It is always possible to limit one’s knowledge of the principles that constitute any given philosophy, spiritual thought, religion or psychological theory to a purely theoretical level. This approach sometimes suffices to help give a general direction to one’s life and provide a reassuring framework by lending meaning to one’s experiences. To set into motion a genuine process of change in oneself it is however necessary to enter the practical realm of spirituality, namely, the process of perfection of the soul. But where to begin? What exactly should one do? The point here is not to put into practice religious rituals or to apply predefined moral prescriptions. In fact, spiritual work begins with a self-discovery. The first step is to observe oneself, as if from the outside, to carefully analyse oneself, and to “accurately assess [one’s] own attributes, positive qualities, strong points, flaws, weak points, etc.”[1]. This approach requires a good amount of sincerity as it involves acknowledging and confronting one’s faults. It also requires a minimum of self-confidence in order not to lose hope in the face of one’s weaknesses. Finally, it is essential to keep in mind that this inventory of our personality must be done in the context of the process of spiritual perfection. In other words, the criteria with which we would measure our strengths and weaknesses and our qualities and faults should not be dictated by social trends but by ethical and spiritual values. For example, an introverted or reserved personality can appear, socially speaking, as a weak point, whereas it is neither a fault nor a quality spiritually speaking. It can even be an asset, as introverted people often have a greater capacity for self-analysis.

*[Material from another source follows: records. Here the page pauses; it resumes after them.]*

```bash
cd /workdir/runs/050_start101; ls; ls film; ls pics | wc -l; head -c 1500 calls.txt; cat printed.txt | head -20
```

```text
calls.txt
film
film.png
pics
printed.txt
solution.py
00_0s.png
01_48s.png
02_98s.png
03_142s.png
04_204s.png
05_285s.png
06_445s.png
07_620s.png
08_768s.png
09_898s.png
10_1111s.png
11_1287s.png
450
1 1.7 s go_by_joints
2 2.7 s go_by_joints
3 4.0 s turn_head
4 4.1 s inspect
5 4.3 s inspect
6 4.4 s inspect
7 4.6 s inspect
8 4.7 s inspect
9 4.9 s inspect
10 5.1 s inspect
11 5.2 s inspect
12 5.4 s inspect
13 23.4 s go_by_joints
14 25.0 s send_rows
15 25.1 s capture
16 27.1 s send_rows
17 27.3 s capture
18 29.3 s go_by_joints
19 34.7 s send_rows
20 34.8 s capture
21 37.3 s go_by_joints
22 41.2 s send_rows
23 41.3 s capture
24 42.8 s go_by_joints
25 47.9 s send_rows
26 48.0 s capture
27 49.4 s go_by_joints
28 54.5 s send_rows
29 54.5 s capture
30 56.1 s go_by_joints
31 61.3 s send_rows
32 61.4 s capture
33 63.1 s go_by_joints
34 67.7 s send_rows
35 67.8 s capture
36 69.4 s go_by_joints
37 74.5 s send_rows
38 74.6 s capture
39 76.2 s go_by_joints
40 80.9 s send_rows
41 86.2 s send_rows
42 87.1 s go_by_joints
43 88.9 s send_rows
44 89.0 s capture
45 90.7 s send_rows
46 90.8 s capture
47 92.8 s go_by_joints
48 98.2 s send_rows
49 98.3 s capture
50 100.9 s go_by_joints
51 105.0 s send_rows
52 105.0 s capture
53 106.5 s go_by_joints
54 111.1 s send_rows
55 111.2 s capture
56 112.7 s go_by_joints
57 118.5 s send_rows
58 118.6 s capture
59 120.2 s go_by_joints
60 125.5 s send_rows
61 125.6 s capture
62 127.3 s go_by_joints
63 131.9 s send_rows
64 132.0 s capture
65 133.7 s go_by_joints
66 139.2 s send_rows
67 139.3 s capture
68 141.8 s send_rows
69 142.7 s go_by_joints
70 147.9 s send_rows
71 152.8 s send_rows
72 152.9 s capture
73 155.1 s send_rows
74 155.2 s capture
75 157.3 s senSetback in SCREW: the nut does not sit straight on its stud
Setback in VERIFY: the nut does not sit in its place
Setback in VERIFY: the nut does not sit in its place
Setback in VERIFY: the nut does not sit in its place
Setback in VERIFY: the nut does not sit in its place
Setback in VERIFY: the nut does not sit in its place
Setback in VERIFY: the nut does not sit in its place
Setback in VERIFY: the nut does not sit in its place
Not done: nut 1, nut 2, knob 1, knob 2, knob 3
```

I took a moment myself to take on this journey to self-discovery. After careful consideration I came up with the following list: strong points => I am enthusiastic, helpful and professional; weak points => I am easily intimidated, easily get angry and hold grudges. Next, I tried to analyse these points using the criteria referred to above and to refine the list. I am truly very enthusiastic, but is enthusiasm always a strength? It can be an asset when it manifests itself for a positive cause, but it can also manifest itself for a neutral or even immoral cause. Being enthusiastic about salsa dancing, for example, is neutral in terms of ethics and spirituality. Being enthusiastic about drawing up an ingenious plan to swindle someone is obviously negative. Consequently, being enthusiastic is one of my character traits, but it is a strength only in so far as I direct it toward good causes. Further self-observation is thus necessary to determine when and how enthusiasm manifests itself within me, whether or not the object of my enthusiasm is positive and how I can possibly channel my enthusiasm toward positive things. This could be a good place to start acting.

Let’s move on to kindness now. It is undeniably a moral quality. The issue will then be to determine, through self-analysis, whether my kindness really comes from the heart or whether it comes, for example, from a desire to be noticed or to ingratiate myself with my boss. I will have to ask myself: am I kind to everyone? Am I kind to people whose opinion I am indifferent to? Is my kindness disinterested? Am I mostly kind to people I fear?

It seems obvious that a self-portrait will inevitably be subjective. There are, however, a number of ways to gain some “objectivity”. One of them is, as mentioned above, to analyse this self-portrait and confront it to facts by observing oneself in action. It can also be very helpful to listen to what people who know us well have to say about us, and to take recurrent criticisms and compliments into consideration. In any event, this first phase of self-analysis is only a starting point. If we were to compare ourselves to a huge castle, we would at this point merely be describing the door.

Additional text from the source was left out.